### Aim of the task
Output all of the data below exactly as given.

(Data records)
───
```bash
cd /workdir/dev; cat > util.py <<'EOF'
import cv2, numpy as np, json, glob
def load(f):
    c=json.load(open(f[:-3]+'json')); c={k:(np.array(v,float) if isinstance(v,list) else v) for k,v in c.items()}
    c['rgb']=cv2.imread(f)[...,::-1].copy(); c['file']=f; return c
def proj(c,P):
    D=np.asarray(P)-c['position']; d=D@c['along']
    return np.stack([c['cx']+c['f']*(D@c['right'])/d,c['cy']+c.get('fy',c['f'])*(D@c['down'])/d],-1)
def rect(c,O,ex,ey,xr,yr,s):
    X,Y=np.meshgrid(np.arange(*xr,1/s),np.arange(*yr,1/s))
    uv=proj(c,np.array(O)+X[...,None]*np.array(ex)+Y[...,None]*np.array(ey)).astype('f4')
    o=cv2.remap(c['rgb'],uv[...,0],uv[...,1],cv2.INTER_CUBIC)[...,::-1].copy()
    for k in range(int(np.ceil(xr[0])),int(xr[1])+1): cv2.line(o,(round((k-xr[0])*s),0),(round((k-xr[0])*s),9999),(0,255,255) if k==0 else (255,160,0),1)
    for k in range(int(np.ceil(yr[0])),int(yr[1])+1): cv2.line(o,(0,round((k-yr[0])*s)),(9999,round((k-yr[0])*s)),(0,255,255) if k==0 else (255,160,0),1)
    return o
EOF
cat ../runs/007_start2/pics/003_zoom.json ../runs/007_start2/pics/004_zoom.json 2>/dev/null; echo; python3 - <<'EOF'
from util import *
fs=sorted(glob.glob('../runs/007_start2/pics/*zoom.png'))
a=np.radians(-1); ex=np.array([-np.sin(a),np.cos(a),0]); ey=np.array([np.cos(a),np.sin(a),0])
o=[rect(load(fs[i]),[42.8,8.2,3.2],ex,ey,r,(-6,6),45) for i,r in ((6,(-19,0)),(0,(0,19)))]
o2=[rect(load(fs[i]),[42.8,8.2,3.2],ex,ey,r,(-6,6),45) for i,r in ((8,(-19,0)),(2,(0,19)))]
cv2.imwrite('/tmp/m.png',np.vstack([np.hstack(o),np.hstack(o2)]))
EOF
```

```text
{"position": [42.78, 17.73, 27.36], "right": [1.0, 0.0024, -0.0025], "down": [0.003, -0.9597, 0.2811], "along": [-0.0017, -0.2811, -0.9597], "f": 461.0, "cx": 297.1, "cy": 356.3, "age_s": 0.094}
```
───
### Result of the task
```bash
cd /workdir/dev; cat > util.py <<'EOF'
import cv2, numpy as np, json, glob
def load(f):
    c=json.load(open(f[:-3]+'json')); c={k:(np.array(v,float) if isinstance(v,list) else v) for k,v in c.items()}
    c['rgb']=cv2.imread(f)[...,::-1].copy(); c['file']=f; return c
def proj(c,P):
    D=np.asarray(P)-c['position']; d=D@c['along']
    return np.stack([c['cx']+c['f']*(D@c['right'])/d,c['cy']+c.get('fy',c['f'])*(D@c['down'])/d],-1)
def rect(c,O,ex,ey,xr,yr,s):
    X,Y=np.meshgrid(np.arange(*xr,1/s),np.arange(*yr,1/s))
    uv=proj(c,np.array(O)+X[...,None]*np.array(ex)+Y[...,None]*np.array(ey)).astype('f4')
    o=cv2.remap(c['rgb'],uv[...,0],uv[...,1],cv2.INTER_CUBIC)[...,::-1].copy()
    for k in range(int(np.ceil(xr[0])),int(xr[1])+1): cv2.line(o,(round((k-xr[0])*s),0),(round((k-xr[0])*s),9999),(0,255,255) if k==0 else (255,160,0),1)
    for k in range(int(np.ceil(yr[0])),int(yr[1])+1): cv2.line(o,(0,round((k-yr[0])*s)),(9999,round((k-yr[0])*s)),(0,255,255) if k==0 else (255,160,0),1)
    return o
EOF
cat ../runs/007_start2/pics/003_zoom.json ../runs/007_start2/pics/004_zoom.json 2>/dev/null; echo; python3 - <<'EOF'
from util import *
fs=sorted(glob.glob('../runs/007_start2/pics/*zoom.png'))
a=np.radians(-1); ex=np.array([-np.sin(a),np.cos(a),0]); ey=np.array([np.cos(a),np.sin(a),0])
o=[rect(load(fs[i]),[42.8,8.2,3.2],ex,ey,r,(-6,6),45) for i,r in ((6,(-19,0)),(0,(0,19)))]
o2=[rect(load(fs[i]),[42.8,8.2,3.2],ex,ey,r,(-6,6),45) for i,r in ((8,(-19,0)),(2,(0,19)))]
cv2.imwrite('/tmp/m.png',np.vstack([np.hstack(o),np.hstack(o2)]))
EOF
```

```text
{"position": [42.78, 17.73, 27.36], "right": [1.0, 0.0024, -0.0025], "down": [0.003, -0.9597, 0.2811], "along": [-0.0017, -0.2811, -0.9597], "f": 461.0, "cx": 297.1, "cy": 356.3, "age_s": 0.094}
```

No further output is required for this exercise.